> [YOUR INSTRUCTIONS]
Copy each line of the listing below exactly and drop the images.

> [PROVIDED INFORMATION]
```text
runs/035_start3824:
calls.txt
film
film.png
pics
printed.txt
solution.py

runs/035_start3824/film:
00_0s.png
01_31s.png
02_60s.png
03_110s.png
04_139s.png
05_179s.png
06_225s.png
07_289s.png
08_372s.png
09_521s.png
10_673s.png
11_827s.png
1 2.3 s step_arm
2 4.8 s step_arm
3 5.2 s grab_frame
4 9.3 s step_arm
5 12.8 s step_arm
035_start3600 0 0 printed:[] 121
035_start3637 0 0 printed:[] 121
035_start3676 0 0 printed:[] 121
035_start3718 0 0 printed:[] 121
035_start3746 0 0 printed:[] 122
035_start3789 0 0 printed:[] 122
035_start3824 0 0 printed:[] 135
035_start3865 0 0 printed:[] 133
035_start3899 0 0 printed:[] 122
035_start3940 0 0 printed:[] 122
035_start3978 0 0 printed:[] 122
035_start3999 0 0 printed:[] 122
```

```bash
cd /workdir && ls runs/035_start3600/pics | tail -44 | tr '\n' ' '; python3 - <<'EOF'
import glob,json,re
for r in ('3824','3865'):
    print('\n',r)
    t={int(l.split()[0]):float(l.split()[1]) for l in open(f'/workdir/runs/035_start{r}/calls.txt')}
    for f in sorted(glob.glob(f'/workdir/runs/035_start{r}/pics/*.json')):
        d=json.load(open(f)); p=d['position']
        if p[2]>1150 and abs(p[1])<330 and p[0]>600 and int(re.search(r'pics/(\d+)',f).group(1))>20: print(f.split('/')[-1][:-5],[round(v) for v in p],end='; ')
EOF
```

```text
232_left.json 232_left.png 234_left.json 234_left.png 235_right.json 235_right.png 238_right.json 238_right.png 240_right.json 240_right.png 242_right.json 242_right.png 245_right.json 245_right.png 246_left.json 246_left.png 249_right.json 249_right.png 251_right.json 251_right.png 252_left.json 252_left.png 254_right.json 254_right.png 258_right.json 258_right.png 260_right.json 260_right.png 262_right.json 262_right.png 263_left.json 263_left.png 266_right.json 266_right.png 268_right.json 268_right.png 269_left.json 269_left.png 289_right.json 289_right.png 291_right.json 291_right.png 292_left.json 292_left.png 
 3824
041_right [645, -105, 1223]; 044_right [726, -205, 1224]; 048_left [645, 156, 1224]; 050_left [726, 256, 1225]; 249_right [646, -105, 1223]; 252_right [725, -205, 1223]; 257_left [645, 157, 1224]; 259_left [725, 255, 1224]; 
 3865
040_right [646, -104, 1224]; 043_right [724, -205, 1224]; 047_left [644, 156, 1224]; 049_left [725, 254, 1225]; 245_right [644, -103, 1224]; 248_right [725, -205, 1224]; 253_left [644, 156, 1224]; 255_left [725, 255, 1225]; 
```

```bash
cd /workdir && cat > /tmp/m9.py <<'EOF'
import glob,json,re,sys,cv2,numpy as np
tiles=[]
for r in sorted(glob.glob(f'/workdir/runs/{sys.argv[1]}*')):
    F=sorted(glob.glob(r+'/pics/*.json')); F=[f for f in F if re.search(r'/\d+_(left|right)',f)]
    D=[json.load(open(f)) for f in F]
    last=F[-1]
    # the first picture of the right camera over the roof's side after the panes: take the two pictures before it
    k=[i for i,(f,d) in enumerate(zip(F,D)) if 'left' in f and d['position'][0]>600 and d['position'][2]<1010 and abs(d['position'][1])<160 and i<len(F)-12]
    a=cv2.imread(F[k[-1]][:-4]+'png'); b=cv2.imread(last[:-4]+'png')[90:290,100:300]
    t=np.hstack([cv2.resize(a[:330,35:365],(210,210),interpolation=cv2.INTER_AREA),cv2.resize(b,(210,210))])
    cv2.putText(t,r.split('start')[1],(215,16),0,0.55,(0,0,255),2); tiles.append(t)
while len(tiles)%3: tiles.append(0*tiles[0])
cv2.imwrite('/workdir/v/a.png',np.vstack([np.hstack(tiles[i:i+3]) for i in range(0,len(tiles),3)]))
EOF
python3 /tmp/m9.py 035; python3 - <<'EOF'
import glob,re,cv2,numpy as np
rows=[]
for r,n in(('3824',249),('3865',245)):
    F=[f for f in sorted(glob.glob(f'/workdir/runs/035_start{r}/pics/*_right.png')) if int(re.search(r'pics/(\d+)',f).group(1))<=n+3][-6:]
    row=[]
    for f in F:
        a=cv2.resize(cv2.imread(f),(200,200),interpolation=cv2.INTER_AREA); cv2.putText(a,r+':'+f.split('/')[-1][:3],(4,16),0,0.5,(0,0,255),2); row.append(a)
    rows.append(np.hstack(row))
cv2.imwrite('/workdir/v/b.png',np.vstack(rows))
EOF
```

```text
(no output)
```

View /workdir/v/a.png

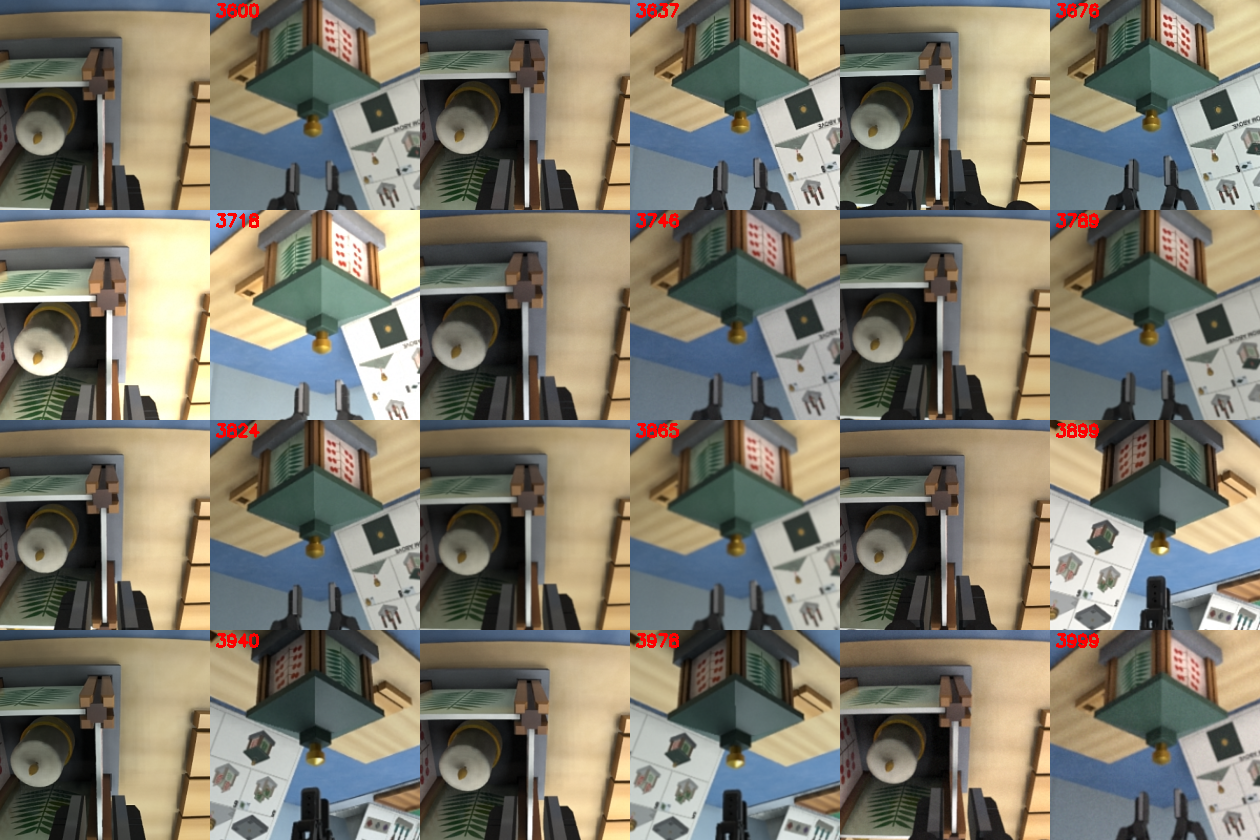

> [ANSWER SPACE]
```text
runs/035_start3824:
calls.txt
film
film.png
pics
printed.txt
solution.py

runs/035_start3824/film:
00_0s.png
01_31s.png
02_60s.png
03_110s.png
04_139s.png
05_179s.png
06_225s.png
07_289s.png
08_372s.png
09_521s.png
10_673s.png
11_827s.png
1 2.3 s step_arm
2 4.8 s step_arm
3 5.2 s grab_frame
4 9.3 s step_arm
5 12.8 s step_arm
035_start3600 0 0 printed:[] 121
035_start3637 0 0 printed:[] 121
035_start3676 0 0 printed:[] 121
035_start3718 0 0 printed:[] 121
035_start3746 0 0 printed:[] 122
035_start3789 0 0 printed:[] 122
035_start3824 0 0 printed:[] 135
035_start3865 0 0 printed:[] 133
035_start3899 0 0 printed:[] 122
035_start3940 0 0 printed:[] 122
035_start3978 0 0 printed:[] 122
035_start3999 0 0 printed:[] 122
```

```bash
cd /workdir && ls runs/035_start3600/pics | tail -44 | tr '\n' ' '; python3 - <<'EOF'
import glob,json,re
for r in ('3824','3865'):
    print('\n',r)
    t={int(l.split()[0]):float(l.split()[1]) for l in open(f'/workdir/runs/035_start{r}/calls.txt')}
    for f in sorted(glob.glob(f'/workdir/runs/035_start{r}/pics/*.json')):
        d=json.load(open(f)); p=d['position']
        if p[2]>1150 and abs(p[1])<330 and p[0]>600 and int(re.search(r'pics/(\d+)',f).group(1))>20: print(f.split('/')[-1][:-5],[round(v) for v in p],end='; ')
EOF
```

```text
232_left.json 232_left.png 234_left.json 234_left.png 235_right.json 235_right.png 238_right.json 238_right.png 240_right.json 240_right.png 242_right.json 242_right.png 245_right.json 245_right.png 246_left.json 246_left.png 249_right.json 249_right.png 251_right.json 251_right.png 252_left.json 252_left.png 254_right.json 254_right.png 258_right.json 258_right.png 260_right.json 260_right.png 262_right.json 262_right.png 263_left.json 263_left.png 266_right.json 266_right.png 268_right.json 268_right.png 269_left.json 269_left.png 289_right.json 289_right.png 291_right.json 291_right.png 292_left.json 292_left.png 
 3824
041_right [645, -105, 1223]; 044_right [726, -205, 1224]; 048_left [645, 156, 1224]; 050_left [726, 256, 1225]; 249_right [646, -105, 1223]; 252_right [725, -205, 1223]; 257_left [645, 157, 1224]; 259_left [725, 255, 1224]; 
 3865
040_right [646, -104, 1224]; 043_right [724, -205, 1224]; 047_left [644, 156, 1224]; 049_left [725, 254, 1225]; 245_right [644, -103, 1224]; 248_right [725, -205, 1224]; 253_left [644, 156, 1224]; 255_left [725, 255, 1225]; 
```

```bash
cd /workdir && cat > /tmp/m9.py <<'EOF'
import glob,json,re,sys,cv2,numpy as np
tiles=[]
for r in sorted(glob.glob(f'/workdir/runs/{sys.argv[1]}*')):
    F=sorted(glob.glob(r+'/pics/*.json')); F=[f for f in F if re.search(r'/\d+_(left|right)',f)]
    D=[json.load(open(f)) for f in F]
    last=F[-1]
    # the first picture of the right camera over the roof's side after the panes: take the two pictures before it
    k=[i for i,(f,d) in enumerate(zip(F,D)) if 'left' in f and d['position'][0]>600 and d['position'][2]<1010 and abs(d['position'][1])<160 and i<len(F)-12]
    a=cv2.imread(F[k[-1]][:-4]+'png'); b=cv2.imread(last[:-4]+'png')[90:290,100:300]
    t=np.hstack([cv2.resize(a[:330,35:365],(210,210),interpolation=cv2.INTER_AREA),cv2.resize(b,(210,210))])
    cv2.putText(t,r.split('start')[1],(215,16),0,0.55,(0,0,255),2); tiles.append(t)
while len(tiles)%3: tiles.append(0*tiles[0])
cv2.imwrite('/workdir/v/a.png',np.vstack([np.hstack(tiles[i:i+3]) for i in range(0,len(tiles),3)]))
EOF
python3 /tmp/m9.py 035; python3 - <<'EOF'
import glob,re,cv2,numpy as np
rows=[]
for r,n in(('3824',249),('3865',245)):
    F=[f for f in sorted(glob.glob(f'/workdir/runs/035_start{r}/pics/*_right.png')) if int(re.search(r'pics/(\d+)',f).group(1))<=n+3][-6:]
    row=[]
    for f in F:
        a=cv2.resize(cv2.imread(f),(200,200),interpolation=cv2.INTER_AREA); cv2.putText(a,r+':'+f.split('/')[-1][:3],(4,16),0,0.5,(0,0,255),2); row.append(a)
    rows.append(np.hstack(row))
cv2.imwrite('/workdir/v/b.png',np.vstack(rows))
EOF
```

```text
(no output)
```

View /workdir/v/a.png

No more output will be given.